Proving the limit of a function of a sequence is equal to the function of the limit of that sequence

Suppose $f$ is a continuous function at $x = c$ in $[a,b]$. Prove that for any sequence ${x_n}$ in $[a,b]$ converting to $c$, the sequence $\{f(x_n)\}$ converges to $f(c)$. That is, $$ \lim_{n\to\infty}f(x_n)= f\left(\lim_{n\to\infty}x_n\right)$$

This proof seems simple but there are a few things that I need to know first. If $\{x_n\}$ converges to $c$, is it sufficient to substitute $c$ in for $\lim_{n\to\infty}x_n$? Also needing some guidance on the structure of this proof. Thanks!
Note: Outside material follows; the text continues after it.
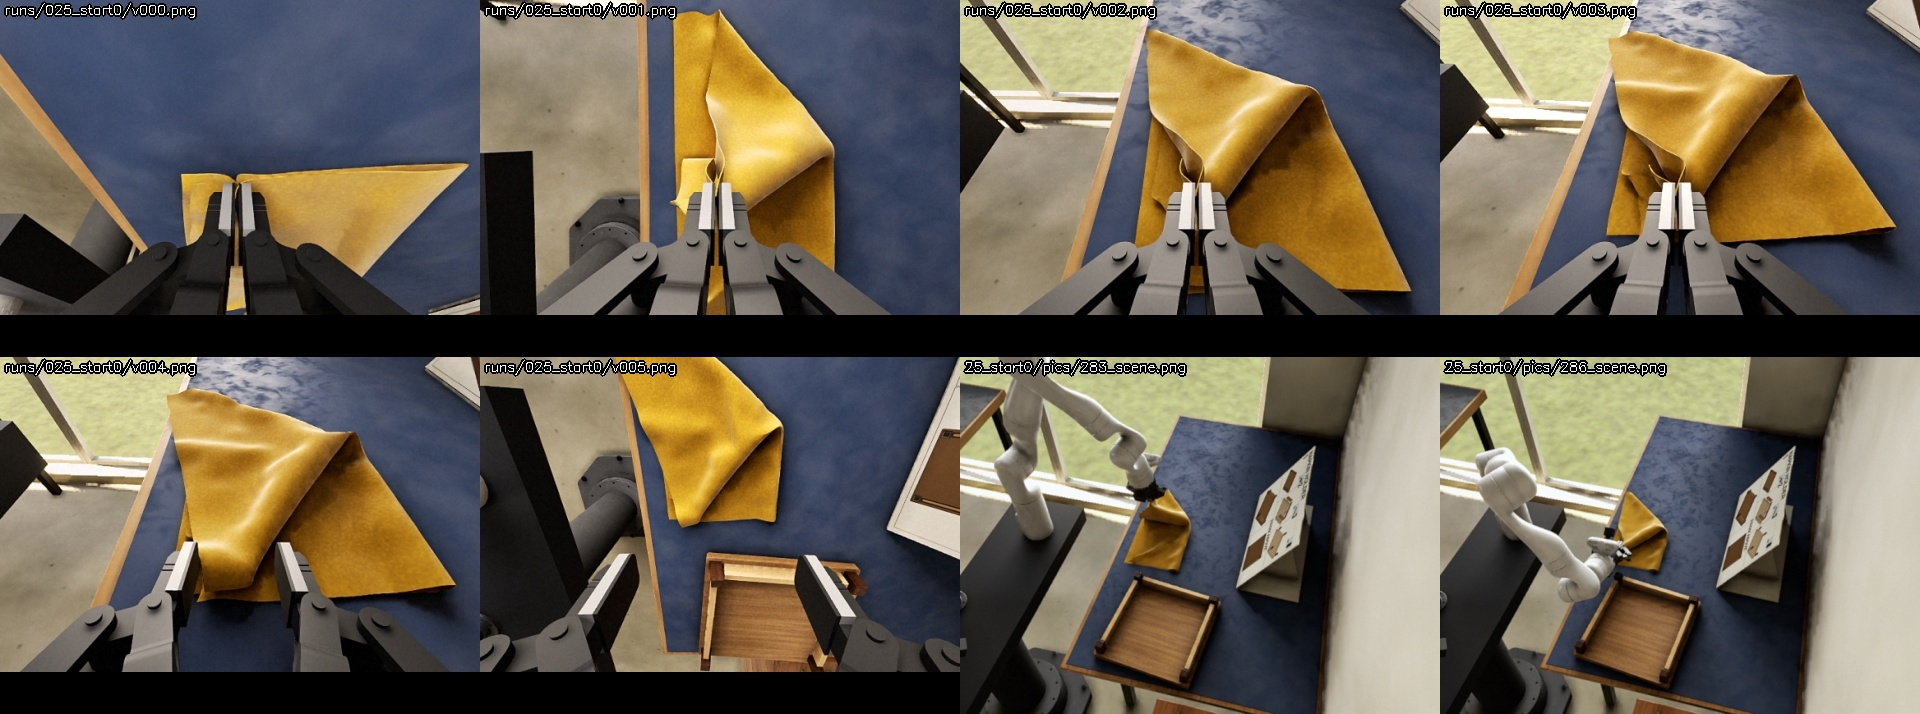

Just write down the definitions:

• $x_n$ converges to $c$ if and only if $\forall \delta > 0$ there exists $N = N(\delta)$ such that $\forall n \ge N$ we have $|x_n - c| < \delta$
• $f$ is continuous if and only if $\forall \eta > 0$ there exists $\gamma = \gamma(\eta)$ such that if $|x - y| < \gamma$ then $|f(x) - f(y)| < \eta$.

Now we want to prove the following claim

• $\forall \epsilon > 0$ there exists $M = M(\epsilon)$ such that if $n \ge M$ then we have $|f(x_n) - f(c)| < \epsilon$.

Hint: if $x_n \to c$ then you can make $|x_n - c|$ small enough to use the continuity of $f$ (say, for example, smaller than $\gamma(\epsilon)$).

Here is my attempt to give a complete proof, trying to stay consistent with the notation introduced by the previous answer.

On the one hand, continuity of f at c implies that $\forall \ \epsilon>0, \ \exists \ \gamma = \gamma(\epsilon)>0 \ s.t. \ |f(x_n) - f(c)| < \ \epsilon \ \forall \ x_n \ s.t. \ |x_n - c| < \ \gamma $.

On the other hand, convergence of $x_n$ to $c$ implies that $\exists$ $N=N(\gamma)$ s.t. $|x_n - c|<\gamma$ $\forall$ $n>N$.

Hence, $\exists$ $N=N(\gamma(\epsilon))$ s.t. $|x_n-c|<\gamma$ and, therefore (by continuity of f), $\ |f(x_n) - f(c)| < \ \epsilon$ for $n>N$.